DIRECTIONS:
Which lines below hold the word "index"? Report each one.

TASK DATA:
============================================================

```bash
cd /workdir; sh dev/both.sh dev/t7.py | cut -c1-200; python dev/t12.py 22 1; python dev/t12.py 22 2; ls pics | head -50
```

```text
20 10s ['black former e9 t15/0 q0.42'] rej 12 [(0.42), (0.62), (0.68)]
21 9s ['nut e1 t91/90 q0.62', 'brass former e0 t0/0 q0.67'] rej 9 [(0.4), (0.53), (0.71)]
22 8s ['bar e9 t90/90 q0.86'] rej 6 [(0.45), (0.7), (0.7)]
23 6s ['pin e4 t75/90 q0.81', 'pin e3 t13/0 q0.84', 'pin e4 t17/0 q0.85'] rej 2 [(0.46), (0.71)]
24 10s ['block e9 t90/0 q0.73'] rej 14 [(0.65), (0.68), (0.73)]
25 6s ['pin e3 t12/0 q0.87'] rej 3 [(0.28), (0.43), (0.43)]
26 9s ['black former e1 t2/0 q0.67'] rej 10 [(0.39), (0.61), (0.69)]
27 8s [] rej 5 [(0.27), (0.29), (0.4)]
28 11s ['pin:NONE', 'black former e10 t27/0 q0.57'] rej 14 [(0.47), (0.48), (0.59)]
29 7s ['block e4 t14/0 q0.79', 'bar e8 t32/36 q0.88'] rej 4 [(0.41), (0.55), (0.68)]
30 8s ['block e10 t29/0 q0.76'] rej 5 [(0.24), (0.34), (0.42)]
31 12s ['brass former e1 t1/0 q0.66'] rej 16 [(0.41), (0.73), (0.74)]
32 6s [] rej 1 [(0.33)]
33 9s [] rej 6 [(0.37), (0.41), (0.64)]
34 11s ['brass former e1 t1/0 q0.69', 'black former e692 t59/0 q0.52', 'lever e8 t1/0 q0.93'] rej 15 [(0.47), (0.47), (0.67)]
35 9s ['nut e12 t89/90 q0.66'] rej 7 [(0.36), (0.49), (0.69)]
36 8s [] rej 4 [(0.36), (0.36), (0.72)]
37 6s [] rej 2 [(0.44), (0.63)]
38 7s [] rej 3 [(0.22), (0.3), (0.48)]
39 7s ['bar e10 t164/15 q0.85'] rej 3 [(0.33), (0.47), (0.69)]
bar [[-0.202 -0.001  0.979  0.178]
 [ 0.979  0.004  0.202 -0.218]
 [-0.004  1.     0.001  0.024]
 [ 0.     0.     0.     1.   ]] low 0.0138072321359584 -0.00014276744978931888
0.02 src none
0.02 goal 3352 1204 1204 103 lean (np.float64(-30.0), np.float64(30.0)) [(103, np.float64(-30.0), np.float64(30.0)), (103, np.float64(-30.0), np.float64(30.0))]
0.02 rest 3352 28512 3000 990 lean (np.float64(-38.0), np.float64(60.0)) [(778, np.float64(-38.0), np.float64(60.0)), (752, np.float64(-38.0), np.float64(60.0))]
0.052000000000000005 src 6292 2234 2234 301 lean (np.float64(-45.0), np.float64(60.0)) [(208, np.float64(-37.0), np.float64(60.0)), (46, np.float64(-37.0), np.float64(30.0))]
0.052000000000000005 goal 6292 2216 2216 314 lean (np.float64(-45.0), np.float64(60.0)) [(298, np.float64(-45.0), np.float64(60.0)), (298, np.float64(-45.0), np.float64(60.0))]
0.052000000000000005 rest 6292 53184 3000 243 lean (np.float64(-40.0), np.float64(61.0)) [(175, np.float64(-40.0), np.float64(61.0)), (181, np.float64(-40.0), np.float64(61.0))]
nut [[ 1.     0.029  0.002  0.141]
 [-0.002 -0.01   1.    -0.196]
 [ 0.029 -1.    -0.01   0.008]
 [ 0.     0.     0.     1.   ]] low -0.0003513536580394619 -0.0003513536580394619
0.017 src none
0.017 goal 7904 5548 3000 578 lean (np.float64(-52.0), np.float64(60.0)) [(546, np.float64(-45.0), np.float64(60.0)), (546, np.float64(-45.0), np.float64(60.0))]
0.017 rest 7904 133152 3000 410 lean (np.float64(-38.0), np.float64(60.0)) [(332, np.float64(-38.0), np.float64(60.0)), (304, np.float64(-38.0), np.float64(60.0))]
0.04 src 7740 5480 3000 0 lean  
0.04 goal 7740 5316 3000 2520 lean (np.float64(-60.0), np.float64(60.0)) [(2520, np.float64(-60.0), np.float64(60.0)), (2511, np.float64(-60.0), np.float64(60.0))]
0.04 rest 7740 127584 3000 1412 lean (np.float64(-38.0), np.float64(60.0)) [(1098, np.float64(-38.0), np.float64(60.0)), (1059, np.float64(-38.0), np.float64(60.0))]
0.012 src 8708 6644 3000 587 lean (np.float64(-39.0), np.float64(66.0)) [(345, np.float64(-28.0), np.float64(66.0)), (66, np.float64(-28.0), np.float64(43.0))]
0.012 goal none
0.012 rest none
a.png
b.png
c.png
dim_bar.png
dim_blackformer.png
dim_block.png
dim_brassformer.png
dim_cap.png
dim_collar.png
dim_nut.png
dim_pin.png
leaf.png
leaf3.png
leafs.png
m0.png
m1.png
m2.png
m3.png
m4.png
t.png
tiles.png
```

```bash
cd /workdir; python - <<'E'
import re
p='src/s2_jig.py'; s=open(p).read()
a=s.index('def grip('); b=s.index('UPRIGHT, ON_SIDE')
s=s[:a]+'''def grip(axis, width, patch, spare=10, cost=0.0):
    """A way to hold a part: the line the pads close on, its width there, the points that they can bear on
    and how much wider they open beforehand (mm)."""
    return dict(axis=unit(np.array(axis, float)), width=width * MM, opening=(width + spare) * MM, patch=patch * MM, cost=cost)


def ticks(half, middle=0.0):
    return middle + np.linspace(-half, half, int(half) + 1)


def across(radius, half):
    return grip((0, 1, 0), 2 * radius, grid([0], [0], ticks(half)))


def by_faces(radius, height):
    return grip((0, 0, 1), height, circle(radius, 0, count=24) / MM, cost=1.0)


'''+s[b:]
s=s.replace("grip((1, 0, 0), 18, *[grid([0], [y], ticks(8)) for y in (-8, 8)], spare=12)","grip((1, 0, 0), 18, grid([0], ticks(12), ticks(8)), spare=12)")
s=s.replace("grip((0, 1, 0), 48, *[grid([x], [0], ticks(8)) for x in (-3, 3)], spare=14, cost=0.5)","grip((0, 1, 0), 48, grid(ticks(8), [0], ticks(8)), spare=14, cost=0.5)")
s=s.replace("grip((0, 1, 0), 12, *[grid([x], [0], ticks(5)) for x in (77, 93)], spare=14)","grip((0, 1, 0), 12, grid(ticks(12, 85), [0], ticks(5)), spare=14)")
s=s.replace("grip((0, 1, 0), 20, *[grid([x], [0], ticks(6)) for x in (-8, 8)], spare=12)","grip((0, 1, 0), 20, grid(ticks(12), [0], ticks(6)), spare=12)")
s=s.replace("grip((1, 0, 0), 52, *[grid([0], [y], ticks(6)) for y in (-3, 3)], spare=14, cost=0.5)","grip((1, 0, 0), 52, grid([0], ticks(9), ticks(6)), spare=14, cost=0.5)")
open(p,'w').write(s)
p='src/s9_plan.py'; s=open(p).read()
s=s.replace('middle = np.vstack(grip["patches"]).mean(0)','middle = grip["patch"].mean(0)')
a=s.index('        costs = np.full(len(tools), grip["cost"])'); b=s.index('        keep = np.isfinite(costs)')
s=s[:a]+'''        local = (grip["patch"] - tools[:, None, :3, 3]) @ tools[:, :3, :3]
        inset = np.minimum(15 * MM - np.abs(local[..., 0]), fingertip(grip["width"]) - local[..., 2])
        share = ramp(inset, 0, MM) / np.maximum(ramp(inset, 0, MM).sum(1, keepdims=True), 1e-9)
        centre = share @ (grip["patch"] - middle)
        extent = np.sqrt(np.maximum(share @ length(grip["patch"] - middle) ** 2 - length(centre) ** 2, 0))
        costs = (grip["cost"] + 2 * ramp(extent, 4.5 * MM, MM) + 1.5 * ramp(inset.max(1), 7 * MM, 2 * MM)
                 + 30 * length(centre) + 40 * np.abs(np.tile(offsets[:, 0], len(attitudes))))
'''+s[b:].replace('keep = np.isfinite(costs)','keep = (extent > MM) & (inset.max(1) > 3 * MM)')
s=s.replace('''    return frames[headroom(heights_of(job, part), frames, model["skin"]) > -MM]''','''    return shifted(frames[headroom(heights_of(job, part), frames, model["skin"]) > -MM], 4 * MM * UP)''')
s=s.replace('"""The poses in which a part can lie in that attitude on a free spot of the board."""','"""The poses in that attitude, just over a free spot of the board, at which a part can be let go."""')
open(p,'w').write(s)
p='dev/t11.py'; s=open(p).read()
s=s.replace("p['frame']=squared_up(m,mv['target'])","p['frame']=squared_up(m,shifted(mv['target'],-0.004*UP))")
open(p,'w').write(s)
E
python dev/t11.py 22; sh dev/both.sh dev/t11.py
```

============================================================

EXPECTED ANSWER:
a=s.index('def grip('); b=s.index('UPRIGHT, ON_SIDE')
a=s.index('        costs = np.full(len(tools), grip["cost"])'); b=s.index('        keep = np.isfinite(costs)')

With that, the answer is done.